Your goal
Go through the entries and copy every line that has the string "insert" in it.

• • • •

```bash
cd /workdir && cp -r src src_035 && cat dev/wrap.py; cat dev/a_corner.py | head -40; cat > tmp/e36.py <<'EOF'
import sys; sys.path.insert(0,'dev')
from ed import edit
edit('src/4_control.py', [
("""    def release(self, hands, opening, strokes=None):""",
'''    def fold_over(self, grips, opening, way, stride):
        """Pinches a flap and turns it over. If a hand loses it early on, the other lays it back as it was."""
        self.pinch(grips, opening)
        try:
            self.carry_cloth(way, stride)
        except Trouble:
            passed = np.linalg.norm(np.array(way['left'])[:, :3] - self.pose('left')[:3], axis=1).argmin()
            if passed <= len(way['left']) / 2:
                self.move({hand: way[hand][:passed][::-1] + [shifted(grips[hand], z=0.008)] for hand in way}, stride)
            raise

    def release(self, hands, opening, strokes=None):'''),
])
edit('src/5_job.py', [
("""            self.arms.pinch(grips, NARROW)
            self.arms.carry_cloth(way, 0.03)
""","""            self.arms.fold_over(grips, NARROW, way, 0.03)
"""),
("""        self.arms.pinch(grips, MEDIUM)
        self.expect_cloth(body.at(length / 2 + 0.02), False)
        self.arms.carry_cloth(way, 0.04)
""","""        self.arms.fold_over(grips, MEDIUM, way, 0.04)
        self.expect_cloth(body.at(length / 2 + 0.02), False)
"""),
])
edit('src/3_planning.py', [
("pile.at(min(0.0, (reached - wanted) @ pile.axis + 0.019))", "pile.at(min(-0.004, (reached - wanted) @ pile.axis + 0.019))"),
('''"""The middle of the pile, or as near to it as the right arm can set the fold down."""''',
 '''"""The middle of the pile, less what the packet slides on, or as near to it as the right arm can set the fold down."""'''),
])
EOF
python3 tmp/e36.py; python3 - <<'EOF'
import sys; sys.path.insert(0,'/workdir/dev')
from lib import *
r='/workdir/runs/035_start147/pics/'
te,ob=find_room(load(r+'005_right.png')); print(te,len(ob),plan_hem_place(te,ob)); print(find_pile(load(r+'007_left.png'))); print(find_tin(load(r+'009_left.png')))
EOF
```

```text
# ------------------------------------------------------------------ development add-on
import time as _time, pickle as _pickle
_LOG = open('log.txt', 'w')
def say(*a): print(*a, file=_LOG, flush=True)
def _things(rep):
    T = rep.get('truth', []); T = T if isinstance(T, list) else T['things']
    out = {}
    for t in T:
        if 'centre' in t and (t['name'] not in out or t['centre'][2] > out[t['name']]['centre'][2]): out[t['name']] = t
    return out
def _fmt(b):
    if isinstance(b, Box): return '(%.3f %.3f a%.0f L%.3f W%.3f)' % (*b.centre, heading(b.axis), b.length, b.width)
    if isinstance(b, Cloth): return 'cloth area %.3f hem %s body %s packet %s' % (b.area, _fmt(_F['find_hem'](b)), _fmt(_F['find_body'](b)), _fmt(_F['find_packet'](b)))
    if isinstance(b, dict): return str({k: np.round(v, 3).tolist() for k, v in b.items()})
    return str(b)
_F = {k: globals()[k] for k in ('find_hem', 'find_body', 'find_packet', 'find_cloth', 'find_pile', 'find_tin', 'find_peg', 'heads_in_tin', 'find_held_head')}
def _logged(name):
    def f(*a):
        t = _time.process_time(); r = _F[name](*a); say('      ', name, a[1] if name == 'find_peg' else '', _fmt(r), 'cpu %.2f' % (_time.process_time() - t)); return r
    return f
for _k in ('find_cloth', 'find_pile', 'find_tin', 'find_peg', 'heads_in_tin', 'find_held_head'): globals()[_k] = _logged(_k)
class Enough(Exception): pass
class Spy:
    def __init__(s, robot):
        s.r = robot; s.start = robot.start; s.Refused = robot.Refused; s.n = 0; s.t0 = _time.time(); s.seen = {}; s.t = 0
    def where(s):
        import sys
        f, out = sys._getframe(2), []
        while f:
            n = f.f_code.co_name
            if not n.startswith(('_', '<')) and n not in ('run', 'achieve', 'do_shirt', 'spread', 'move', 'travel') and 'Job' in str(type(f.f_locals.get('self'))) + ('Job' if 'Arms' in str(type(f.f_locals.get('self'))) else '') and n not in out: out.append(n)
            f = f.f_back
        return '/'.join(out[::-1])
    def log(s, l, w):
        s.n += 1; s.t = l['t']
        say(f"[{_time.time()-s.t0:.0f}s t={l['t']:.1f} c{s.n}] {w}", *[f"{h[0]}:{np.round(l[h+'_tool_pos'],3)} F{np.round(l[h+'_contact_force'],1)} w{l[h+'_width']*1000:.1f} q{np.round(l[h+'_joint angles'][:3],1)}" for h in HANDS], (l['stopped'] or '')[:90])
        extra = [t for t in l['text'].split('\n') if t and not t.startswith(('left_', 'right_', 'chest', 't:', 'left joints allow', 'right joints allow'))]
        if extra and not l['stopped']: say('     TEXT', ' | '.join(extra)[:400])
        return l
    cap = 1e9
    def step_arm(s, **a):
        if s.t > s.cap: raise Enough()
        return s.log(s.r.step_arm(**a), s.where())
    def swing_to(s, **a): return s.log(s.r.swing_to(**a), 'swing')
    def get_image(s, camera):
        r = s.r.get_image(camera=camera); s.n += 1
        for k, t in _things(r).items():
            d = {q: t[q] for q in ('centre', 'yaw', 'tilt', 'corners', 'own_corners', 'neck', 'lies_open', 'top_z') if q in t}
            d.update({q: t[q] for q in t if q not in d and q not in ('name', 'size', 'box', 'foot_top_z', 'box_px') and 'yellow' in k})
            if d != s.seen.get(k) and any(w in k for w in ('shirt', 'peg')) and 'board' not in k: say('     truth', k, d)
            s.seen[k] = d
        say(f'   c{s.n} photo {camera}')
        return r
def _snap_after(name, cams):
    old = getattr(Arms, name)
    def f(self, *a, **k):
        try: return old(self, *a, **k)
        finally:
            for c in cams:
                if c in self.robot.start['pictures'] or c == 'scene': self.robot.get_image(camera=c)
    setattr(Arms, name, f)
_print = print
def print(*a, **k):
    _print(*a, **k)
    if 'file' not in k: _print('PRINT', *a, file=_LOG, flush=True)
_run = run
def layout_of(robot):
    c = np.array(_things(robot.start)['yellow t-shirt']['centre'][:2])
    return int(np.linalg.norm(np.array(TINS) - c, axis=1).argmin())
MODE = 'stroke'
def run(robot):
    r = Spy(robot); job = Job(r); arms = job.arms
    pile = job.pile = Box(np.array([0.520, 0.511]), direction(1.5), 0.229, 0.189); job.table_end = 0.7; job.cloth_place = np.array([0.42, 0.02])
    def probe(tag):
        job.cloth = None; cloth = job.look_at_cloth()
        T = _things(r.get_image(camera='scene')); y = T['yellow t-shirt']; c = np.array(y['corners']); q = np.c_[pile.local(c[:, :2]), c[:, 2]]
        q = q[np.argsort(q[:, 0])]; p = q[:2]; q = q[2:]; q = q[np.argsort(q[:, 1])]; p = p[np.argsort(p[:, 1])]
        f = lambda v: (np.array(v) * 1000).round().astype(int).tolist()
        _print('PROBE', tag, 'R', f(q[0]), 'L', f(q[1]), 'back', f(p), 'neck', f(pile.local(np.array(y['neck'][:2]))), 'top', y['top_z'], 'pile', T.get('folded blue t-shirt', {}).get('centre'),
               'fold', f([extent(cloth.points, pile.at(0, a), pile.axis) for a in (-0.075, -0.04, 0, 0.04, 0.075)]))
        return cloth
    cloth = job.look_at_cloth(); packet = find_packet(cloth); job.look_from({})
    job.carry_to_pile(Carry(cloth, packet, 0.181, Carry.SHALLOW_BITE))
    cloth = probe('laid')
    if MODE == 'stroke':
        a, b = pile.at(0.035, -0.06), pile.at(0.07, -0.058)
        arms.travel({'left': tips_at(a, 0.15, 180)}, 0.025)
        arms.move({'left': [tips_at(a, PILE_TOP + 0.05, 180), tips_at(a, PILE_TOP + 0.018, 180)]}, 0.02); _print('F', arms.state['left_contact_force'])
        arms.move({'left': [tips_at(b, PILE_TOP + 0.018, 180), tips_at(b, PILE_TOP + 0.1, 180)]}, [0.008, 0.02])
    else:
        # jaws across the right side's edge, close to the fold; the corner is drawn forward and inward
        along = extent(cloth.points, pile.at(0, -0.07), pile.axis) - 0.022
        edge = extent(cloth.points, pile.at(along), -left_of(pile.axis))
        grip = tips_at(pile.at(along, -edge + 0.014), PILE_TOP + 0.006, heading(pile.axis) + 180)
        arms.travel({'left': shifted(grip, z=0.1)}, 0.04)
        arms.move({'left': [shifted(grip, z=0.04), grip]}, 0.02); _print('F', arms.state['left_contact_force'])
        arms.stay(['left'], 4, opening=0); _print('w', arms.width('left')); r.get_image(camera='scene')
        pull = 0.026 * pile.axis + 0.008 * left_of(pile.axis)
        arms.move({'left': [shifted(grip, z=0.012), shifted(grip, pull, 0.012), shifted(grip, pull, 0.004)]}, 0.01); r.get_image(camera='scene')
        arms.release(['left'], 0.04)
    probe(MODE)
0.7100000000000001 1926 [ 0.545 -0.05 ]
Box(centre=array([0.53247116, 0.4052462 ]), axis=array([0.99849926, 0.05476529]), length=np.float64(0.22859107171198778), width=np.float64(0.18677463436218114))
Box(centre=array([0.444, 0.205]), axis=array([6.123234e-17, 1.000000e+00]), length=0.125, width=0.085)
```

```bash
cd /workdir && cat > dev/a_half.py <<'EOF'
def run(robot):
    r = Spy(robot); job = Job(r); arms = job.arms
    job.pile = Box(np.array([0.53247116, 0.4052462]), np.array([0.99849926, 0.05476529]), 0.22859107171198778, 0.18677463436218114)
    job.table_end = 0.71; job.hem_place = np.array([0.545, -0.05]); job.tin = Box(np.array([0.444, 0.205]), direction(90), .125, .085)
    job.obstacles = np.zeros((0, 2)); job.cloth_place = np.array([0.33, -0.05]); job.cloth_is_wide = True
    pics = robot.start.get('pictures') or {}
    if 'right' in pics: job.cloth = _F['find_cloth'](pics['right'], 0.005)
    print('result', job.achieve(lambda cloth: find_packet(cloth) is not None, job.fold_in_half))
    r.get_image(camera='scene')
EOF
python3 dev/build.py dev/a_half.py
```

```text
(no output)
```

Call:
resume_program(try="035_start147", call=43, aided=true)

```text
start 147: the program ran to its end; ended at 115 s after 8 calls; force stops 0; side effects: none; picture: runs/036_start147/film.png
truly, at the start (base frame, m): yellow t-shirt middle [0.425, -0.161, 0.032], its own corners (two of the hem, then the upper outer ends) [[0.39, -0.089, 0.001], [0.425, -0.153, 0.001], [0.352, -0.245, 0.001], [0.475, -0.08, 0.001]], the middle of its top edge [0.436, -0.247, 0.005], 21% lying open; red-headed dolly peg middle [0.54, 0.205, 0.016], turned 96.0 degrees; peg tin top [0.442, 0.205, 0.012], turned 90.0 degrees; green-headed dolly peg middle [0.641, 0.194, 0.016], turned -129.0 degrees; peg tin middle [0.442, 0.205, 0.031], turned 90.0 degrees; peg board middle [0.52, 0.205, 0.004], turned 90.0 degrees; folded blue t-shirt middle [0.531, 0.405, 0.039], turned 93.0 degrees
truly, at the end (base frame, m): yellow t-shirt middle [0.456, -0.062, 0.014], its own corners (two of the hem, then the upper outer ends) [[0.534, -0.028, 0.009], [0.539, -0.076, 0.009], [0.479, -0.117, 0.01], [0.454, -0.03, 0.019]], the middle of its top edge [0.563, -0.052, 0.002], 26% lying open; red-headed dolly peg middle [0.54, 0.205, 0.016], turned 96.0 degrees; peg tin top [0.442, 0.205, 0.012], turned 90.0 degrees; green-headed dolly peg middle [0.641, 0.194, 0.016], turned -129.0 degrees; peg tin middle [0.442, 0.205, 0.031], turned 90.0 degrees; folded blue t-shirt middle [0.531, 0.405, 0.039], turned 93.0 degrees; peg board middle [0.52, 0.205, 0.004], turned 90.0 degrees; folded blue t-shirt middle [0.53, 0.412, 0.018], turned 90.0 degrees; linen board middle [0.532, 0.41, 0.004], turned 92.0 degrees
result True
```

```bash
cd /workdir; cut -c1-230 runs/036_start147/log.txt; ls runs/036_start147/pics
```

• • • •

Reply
import sys; sys.path.insert(0,'dev')
import sys; sys.path.insert(0,'/workdir/dev')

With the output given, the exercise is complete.